With the prize being clandestine control of a country, someone is bound to make the effort. And then what will you do? Vote to return to paper ballots? They are imperfect, but attacks on them don't stealthily scale to a whole country.

[1] https://en.wikipedia.org/wiki/Stuxnet

[2] https://en.wikipedia.org/wiki/Heartbleed

[3] https://en.wikipedia.org/wiki/Backdoor_(computing)#Compiler_...

[4] https://www.schneier.com/blog/archives/2018/03/adding_backdo...

[5] https://en.wikipedia.org/wiki/Intel_Management_Engine - AMD has an equivalent backdoor


I won't discount the risks associated with electronic voting and electronic machines in general, but 40% of "wrong" votes are almost impossible to miss with the most rudimentary checks. Eg. if 60% of paper ballots have a ratio swinging 4 to 1 one way, and 40% of electronic votes have a ratio swinging 4 to 1 the other way (this is commonly done in any statistical endeavour to detect correlations, and much smaller effects can be noticed), any observer and participant in the elections can notice that when looking at the final tally, as long as there is a breakdown by the type of vote submission as well (which is already done for things like mail-in votes).

And if a vote is swinged completely against the actual public vote, you'll only end up with either a quick drop of the electronic system (which all the IT providing companies like MS or Intel would hate to see happen, which is an incentive for them to not interfere), or angry mobs hitting the streets.

Basically, what you are left with is influencing the outcome so that what would have been a 51-49 winning party is now a 49-51 losing party. Yet there are other "unfair" ways to achieve that even today that are not as involved as hacking the entire electronic voting system (as I mentioned, media manipulation being the key one, or providing benefits to vote a particular way or...).

So yes, ultimately, everything can go wrong, but no, it won't because there are safeguards against that happening regardless of the method of voting.


You underestimate how large a manipulation could go undetected. [1] shows an election with a 28-41 win for Patrick, while the poll showed a 37-31 win for Dewhurst. That's a 10% absolute swing, and 25% relative. And the less attention an election gets from pollsters, the bigger the margin for error and manipulation.

Changing too many votes, to make people doubt the legitimacy of the election, is itself a powerful attack to sow division in a country. I'm sure I don't need to cite examples...

And then what is even the point of formal voting, if, when done online, it's a centralized way for an adversary to change results, and is only legitimized by reproducing results of informal polls (conducted by public research firms we trust, of course...) We may as well skip elections and use the polls directly.

I agree there are many other ways to manipulate voters, so let's not expand that list further.

[1] https://www.texastribune.org/2014/03/06/polling-center-poll-...


We seem to be discussing different scenarios.

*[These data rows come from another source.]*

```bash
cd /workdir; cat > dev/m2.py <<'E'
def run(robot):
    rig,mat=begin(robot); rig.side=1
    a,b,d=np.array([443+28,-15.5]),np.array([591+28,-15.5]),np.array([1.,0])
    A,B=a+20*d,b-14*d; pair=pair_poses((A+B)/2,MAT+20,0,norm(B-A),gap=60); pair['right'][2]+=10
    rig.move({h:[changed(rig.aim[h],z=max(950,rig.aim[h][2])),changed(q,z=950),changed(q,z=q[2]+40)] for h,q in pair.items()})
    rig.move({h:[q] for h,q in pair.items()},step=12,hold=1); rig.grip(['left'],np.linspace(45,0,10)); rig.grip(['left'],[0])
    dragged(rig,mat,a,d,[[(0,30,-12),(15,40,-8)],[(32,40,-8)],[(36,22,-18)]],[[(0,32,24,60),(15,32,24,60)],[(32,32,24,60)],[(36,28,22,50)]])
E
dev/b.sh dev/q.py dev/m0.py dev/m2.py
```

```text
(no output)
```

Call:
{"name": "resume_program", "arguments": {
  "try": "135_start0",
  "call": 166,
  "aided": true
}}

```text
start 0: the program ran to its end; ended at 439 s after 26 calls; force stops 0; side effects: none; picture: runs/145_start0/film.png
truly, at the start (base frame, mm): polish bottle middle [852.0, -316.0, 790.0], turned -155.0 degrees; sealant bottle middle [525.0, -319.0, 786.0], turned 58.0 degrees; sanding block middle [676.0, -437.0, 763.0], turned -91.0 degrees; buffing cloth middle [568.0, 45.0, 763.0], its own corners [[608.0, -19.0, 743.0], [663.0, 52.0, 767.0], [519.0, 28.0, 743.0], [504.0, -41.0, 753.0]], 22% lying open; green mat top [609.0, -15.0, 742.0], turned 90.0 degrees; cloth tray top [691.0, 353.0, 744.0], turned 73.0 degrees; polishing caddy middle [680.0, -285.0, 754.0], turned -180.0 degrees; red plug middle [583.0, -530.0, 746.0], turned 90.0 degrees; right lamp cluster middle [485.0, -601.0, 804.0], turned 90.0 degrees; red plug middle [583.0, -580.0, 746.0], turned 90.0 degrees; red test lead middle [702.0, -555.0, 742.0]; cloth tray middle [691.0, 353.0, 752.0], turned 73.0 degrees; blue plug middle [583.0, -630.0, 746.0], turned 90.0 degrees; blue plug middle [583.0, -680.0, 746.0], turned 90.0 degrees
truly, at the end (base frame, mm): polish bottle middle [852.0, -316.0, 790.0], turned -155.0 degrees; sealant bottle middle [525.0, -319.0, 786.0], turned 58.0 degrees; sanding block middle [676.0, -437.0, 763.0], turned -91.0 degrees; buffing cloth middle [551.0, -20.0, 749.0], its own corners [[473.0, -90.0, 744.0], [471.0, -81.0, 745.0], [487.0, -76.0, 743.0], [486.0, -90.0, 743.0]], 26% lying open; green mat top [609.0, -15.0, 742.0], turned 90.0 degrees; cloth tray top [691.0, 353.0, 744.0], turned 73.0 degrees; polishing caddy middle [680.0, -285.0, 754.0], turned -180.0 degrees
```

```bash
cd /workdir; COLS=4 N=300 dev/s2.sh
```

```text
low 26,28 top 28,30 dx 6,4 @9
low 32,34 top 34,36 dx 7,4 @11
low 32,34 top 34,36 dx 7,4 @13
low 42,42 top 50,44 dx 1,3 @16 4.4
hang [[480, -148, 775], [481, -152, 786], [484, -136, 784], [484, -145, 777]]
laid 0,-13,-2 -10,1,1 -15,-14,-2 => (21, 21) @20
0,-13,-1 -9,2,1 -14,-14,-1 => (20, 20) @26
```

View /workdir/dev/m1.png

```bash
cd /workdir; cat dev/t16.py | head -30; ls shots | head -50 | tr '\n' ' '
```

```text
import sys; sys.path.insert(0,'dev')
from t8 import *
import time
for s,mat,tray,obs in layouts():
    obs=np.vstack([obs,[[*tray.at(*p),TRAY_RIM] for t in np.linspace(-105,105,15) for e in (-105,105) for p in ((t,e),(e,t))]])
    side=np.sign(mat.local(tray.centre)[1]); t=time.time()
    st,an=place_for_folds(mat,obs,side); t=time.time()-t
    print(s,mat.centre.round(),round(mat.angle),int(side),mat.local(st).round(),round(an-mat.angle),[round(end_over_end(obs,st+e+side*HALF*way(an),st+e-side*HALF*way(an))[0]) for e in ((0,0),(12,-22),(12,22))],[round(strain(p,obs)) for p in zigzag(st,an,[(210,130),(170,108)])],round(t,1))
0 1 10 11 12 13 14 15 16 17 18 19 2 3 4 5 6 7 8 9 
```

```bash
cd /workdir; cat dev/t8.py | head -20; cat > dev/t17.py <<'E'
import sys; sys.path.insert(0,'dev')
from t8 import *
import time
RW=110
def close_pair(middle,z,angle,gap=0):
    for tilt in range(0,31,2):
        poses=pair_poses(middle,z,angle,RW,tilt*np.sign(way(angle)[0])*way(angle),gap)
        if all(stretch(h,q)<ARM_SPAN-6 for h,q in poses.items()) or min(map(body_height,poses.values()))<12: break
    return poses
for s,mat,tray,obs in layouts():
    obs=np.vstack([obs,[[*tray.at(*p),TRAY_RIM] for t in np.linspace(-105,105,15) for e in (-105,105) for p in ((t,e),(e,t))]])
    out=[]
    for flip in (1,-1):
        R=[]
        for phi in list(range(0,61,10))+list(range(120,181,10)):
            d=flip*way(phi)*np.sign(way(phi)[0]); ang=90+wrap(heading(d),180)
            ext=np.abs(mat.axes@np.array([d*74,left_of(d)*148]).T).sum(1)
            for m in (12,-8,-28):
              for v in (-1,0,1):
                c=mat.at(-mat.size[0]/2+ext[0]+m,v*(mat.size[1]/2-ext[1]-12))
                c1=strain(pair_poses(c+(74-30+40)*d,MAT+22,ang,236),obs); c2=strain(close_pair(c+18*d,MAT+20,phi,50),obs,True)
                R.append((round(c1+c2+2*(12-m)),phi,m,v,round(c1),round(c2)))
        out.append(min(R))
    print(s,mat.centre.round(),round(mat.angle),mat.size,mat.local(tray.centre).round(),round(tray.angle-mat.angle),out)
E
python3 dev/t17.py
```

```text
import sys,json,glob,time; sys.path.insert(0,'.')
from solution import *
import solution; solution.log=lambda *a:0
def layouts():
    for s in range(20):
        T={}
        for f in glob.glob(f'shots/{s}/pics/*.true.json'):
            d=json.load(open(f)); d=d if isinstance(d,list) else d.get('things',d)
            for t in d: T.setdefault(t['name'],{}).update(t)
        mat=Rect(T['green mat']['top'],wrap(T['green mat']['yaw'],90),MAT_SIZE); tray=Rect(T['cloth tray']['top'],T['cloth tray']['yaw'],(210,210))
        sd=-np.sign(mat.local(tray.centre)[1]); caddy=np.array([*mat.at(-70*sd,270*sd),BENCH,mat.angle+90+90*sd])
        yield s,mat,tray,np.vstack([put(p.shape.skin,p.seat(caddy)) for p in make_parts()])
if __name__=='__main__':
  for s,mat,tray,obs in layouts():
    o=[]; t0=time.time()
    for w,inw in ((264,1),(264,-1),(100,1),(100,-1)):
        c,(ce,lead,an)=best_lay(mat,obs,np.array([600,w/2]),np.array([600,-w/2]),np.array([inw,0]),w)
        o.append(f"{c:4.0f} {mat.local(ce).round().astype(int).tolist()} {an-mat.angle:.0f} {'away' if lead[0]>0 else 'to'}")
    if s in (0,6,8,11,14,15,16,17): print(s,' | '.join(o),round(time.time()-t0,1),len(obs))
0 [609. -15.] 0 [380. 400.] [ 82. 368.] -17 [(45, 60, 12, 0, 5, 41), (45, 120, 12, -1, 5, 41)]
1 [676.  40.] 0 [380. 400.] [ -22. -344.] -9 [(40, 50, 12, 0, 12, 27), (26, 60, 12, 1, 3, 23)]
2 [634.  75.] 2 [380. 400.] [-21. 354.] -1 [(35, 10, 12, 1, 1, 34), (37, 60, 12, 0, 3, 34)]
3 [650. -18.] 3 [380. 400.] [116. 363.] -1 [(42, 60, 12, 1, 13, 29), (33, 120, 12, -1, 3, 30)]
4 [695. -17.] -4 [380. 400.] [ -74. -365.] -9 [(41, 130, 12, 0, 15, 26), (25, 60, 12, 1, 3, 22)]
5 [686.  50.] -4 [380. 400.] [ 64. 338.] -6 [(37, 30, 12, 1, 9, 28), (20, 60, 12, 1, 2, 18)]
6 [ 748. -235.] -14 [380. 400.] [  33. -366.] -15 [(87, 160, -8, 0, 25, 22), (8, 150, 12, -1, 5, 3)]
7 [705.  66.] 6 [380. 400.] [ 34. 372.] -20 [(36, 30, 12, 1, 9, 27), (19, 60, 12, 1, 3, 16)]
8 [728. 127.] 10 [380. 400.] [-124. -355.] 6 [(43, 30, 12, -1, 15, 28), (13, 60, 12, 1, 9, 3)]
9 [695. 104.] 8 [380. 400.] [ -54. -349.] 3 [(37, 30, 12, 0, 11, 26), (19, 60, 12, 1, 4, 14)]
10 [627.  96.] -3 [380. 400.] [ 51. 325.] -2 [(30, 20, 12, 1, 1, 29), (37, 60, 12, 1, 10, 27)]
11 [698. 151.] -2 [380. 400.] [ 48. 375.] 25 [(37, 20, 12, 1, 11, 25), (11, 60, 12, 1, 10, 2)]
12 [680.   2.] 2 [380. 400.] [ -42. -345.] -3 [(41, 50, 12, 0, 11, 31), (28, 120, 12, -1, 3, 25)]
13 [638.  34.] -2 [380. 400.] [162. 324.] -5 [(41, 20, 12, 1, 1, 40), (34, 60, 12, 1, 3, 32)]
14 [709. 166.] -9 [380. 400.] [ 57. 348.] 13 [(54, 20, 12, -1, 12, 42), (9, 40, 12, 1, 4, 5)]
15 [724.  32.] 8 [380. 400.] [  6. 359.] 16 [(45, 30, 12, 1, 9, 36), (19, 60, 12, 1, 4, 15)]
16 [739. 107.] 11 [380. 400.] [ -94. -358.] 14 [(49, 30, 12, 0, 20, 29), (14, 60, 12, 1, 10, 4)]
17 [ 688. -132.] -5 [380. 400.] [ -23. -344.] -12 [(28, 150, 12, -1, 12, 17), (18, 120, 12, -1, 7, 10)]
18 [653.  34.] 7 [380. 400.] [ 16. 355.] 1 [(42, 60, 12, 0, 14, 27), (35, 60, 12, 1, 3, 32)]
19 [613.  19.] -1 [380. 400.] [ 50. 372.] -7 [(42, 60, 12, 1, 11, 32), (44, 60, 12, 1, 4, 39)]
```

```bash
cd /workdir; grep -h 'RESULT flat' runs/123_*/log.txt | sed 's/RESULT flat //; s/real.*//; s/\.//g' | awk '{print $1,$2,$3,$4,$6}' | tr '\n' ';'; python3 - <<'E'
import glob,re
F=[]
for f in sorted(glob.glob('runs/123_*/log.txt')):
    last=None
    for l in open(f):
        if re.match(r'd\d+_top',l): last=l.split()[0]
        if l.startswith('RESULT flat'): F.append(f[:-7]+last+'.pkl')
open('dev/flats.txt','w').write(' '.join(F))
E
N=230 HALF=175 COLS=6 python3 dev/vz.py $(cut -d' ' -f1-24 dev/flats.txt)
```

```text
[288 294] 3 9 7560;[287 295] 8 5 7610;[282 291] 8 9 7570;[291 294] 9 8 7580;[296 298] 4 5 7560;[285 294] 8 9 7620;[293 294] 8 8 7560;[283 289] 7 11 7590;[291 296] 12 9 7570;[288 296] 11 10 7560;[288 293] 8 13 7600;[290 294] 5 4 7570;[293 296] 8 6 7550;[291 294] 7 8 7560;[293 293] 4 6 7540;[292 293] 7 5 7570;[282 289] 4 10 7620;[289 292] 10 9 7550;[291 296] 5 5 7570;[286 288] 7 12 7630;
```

In my example, a formal vote is partially done electronically, and partially through paper votes: large discrepancies in results between those two groups could be indicative of interference (small variation is to be expected). I am not talking of unofficial polls which can never produce a representative sample of people.

Point of formal voting is to elect a government that the majority of voters prefer. Many countries have a problem with voter turnout, so you rarely get any one party or coalition winning more than 20-30% of the eligible votes, yet they get majority control of the government.

Point of electronic voting should be to increase the turnout without decreasing the trustiness. It's not an easy problem to solve, but it's not insurmountable.

Electronic votes can be decentralized as well: final tallying is centralized with any approach, but it can similarly remain open to questioning.